China tries to keep a lid on ‘end of earth’ mania

The police in China have detained 101 people,, among them members of a fringe Christian group, for spreading rumours of the world’s impending end.

It was reported that police confiscated leaflets, DVDs and other apocalyptic propaganda in the recent arrests in eight provinces across China.

The detentions come ahead of Friday, December 21 – a date some say the Mayans prophesied would be the end of the world and which was the subject of the apocalyptic 2009 movie 2012 starring John Cusack and Thandie Newton.

Nearly half those detained are reported to be members of the group Almighty God, which is also called Eastern Lightning.

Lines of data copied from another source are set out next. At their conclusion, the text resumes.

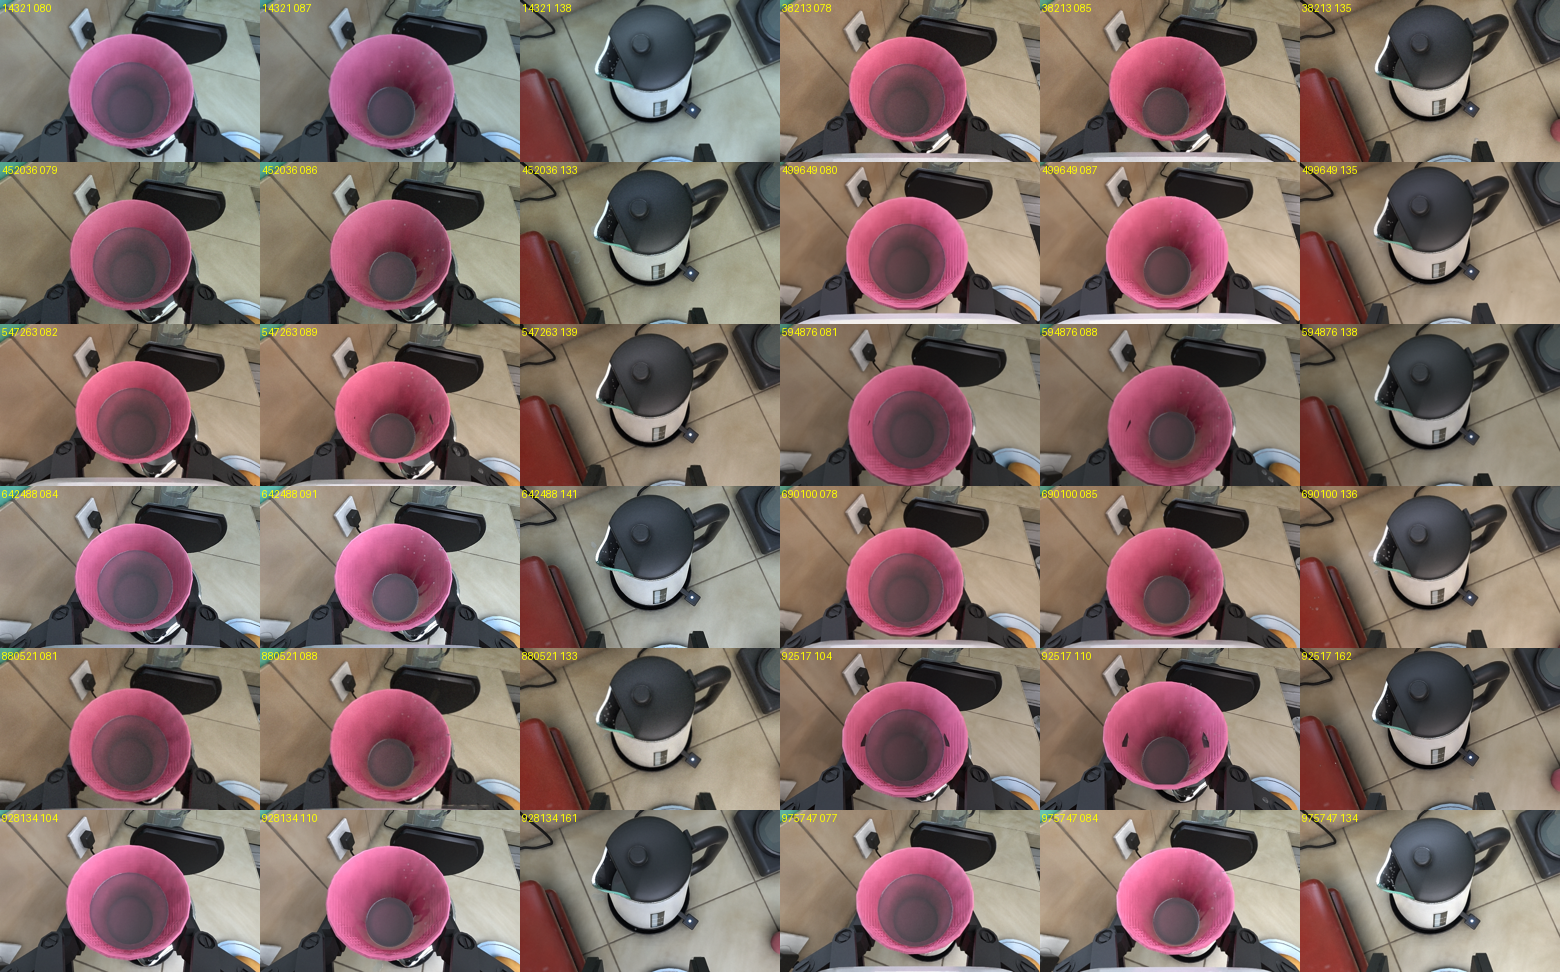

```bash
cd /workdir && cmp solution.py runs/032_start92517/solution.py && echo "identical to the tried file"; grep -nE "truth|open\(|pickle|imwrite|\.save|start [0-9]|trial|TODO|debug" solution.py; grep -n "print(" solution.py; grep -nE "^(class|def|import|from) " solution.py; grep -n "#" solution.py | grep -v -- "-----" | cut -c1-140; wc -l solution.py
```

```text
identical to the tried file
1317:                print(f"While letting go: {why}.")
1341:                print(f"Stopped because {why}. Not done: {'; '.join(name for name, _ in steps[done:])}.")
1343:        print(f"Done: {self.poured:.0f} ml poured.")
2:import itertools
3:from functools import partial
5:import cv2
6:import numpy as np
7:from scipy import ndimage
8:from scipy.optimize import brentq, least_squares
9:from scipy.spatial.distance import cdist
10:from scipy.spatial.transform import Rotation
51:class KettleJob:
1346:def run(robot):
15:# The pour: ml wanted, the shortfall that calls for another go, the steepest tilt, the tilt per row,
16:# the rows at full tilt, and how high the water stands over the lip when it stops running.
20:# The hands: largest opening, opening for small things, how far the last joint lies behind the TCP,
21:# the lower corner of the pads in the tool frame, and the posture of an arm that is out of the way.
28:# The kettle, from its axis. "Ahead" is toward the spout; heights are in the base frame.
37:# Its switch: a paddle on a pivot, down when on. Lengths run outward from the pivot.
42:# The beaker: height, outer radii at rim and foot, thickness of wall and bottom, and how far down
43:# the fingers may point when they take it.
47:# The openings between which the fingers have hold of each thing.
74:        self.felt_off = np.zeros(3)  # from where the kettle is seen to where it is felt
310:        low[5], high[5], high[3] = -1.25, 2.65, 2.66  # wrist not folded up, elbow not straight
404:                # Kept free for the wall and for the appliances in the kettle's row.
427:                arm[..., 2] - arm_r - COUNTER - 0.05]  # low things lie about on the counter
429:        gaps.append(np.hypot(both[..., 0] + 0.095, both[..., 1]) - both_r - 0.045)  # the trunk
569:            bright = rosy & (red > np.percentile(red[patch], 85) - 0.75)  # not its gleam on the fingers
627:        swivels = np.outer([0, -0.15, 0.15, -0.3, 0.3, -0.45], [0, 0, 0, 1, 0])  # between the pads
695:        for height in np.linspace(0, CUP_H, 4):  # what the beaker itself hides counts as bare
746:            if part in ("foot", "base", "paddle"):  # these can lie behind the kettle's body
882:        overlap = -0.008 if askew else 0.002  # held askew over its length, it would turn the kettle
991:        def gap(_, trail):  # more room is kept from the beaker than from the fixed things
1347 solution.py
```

The group is regarded as a heretical Christian sect.

It preaches that Jesus has reappeared as a woman in central China and has been accused of kidnapping and beating Christians to force conversions.

Chinese society has been in tumult as decades of rapid free-market economic growth discredit communist ideology, loosen social controls and pull hundreds of millions from the countryside to the cities.

Into the spiritual void have rushed traditional Buddhist groups and Daoist practices, as well as evangelical Christian churches and other spiritual groups, some with unorthodox and apocalyptic visions.

Eastern Lightning first appeared around 20 years ago, and Xinhua said that its members had “recently latched on to the Mayan doomsday prophesy to predict that the sun will not shine and electricity will not work for three days beginning on Dec. 21.”

The state-run Huashang website last week, citing local authorities, reported that the group is urging followers to “exterminate the great red dragon” – a reference to the Communist Party – “and found a country under the rule of Almighty God.”